Hundreds of millions of euro of profits ever the products effectively, and losses millionaire moguls concealed data budget make-up for over 2 billion euro. This will be the heart of the process that will be facing the former vertices of Mp.
The gup of Milan Livio Cristofano has referred to judgment of all 16 of the defendants – 13 individuals and three banks – the case of the Mps. Among them there are the former vertices, and manager of the Monte dei Paschi di Siena, the Giuseppe Mussari (former president), Antonio Vigni (former general manager) and Gian Luca Baldassarri (former head of the finance Area), the former chief financial officer of the Rocca Salimbeni Daniele Pirondini and the former head of Alm Marco Di Santo. On the bench of the accused on the 15th December there will also be six ex-leaders of the london branch of Deutsche Bank, Ivor Dunbar, Michele Faissola, Michele Foresti, Dario Schiraldi, Matthew Vaghi and Marco Veroni, and two former manager of the Nomura, the former ceo Sadeq Sayeed and the former head of sales for Europe and the Middle East, Raffaele Ricci. The judge ruled that instead, the aggravating circumstance of transnationality, and it will consider instead the 14 October on the request of the plea deal, which includes 600 thousand euro of the penalty and the confiscation of 10 million, advanced from Monte Paschi, under investigation for violating the law 231 of 2001 on the administrative liability of entities.

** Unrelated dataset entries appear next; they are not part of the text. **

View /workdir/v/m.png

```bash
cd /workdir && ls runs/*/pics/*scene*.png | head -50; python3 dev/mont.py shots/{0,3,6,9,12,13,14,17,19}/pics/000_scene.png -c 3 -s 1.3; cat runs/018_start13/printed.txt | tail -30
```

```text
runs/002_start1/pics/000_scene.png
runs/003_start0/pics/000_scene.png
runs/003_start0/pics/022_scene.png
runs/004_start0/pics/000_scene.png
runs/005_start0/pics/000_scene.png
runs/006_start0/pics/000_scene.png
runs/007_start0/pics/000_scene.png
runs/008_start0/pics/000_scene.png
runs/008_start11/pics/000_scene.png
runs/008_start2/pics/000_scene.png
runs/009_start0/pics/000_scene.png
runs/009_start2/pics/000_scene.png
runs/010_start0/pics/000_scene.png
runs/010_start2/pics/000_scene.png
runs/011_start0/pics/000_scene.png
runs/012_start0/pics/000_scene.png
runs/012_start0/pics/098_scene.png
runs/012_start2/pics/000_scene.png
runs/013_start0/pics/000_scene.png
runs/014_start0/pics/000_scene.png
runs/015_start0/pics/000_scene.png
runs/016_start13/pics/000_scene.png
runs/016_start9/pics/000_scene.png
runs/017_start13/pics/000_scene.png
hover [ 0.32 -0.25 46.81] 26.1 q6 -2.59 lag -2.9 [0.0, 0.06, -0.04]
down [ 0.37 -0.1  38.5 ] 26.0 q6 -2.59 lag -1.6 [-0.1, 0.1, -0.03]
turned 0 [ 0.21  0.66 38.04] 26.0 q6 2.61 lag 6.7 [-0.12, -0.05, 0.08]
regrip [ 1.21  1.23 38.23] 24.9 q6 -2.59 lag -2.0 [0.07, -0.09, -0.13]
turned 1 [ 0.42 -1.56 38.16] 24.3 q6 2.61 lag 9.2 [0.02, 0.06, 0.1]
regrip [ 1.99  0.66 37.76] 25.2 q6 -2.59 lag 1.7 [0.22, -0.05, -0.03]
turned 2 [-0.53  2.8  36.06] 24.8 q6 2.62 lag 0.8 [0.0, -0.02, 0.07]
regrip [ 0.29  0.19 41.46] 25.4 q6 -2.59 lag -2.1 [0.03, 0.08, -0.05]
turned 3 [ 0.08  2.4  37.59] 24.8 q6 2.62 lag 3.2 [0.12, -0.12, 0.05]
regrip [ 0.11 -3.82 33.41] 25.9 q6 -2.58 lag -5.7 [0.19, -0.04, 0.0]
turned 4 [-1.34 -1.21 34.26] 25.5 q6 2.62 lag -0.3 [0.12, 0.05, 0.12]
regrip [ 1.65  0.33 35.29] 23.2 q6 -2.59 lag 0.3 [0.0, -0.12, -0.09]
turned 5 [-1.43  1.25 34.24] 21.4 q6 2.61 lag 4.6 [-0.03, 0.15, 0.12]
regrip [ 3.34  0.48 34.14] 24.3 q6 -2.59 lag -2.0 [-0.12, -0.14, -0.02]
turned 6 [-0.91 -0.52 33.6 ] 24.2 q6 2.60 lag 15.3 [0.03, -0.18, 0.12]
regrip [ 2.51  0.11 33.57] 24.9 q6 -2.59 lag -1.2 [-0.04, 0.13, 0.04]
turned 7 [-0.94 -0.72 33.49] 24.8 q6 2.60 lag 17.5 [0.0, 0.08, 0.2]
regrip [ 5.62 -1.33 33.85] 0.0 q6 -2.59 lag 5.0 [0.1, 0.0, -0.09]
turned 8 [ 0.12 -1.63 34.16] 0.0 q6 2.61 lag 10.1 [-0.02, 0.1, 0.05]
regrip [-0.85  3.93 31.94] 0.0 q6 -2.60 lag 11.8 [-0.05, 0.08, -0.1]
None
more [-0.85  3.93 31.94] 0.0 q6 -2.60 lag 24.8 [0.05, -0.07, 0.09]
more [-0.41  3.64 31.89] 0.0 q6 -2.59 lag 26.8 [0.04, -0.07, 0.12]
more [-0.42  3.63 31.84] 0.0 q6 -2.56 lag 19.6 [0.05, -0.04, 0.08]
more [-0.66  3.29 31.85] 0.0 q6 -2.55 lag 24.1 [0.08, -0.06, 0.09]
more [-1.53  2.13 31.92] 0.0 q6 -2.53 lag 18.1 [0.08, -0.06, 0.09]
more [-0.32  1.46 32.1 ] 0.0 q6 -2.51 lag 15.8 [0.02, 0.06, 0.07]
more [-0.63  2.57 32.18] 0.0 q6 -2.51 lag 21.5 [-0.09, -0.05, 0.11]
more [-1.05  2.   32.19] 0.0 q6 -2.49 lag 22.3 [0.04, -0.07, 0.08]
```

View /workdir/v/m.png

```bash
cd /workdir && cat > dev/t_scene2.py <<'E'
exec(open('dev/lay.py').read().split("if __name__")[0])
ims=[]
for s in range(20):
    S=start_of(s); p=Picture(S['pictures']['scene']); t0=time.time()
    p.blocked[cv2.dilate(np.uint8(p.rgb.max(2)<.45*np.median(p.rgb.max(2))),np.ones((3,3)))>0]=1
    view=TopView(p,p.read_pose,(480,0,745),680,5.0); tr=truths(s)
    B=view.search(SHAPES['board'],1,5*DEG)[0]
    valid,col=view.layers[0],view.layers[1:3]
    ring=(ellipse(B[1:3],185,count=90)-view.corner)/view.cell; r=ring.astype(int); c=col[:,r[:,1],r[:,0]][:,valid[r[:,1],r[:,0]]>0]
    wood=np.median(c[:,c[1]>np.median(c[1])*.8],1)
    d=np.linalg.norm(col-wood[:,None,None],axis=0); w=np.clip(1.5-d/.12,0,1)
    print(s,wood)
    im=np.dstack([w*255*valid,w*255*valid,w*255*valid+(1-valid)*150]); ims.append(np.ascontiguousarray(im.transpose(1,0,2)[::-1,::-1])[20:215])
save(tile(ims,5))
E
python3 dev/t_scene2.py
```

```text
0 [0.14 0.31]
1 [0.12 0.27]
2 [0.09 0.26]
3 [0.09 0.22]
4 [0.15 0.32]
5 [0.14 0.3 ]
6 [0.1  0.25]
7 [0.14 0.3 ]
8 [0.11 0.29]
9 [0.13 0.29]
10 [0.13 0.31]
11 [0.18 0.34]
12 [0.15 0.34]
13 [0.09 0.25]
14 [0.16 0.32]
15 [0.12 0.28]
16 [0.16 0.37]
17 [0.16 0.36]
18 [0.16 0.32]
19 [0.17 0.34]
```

At the center of the investigation, submitted by the public Prosecutor of Siena in Milan and entrusted to the pm Stephen & Mauro Clerici and Jordan Baggio, there are operations on derivatives the Santorini and Alexandria, on the loan hybrid Fresh and on the securitization of Chianti Classico. Operations, through which, according to the indictment, they would serve to conceal in the financial statements, the realized losses from Rocca Salimbeni after the purchase of Antonveneta amounted to about 10 billion.
The type of offence, ranging from false corporate communications to the market manipulation, and false statement in a prospectus to the hindrance to the supervisory functions of the Bank of Italy and Consob. Defendants also employees and former of the london branch of Deutsche Bank, which had structured derivative Santorini, then sold to the institute that would serve to conceal the losses. Judgement is also the manager of the investment bank Nomura, who had structured the derivative Alexandria.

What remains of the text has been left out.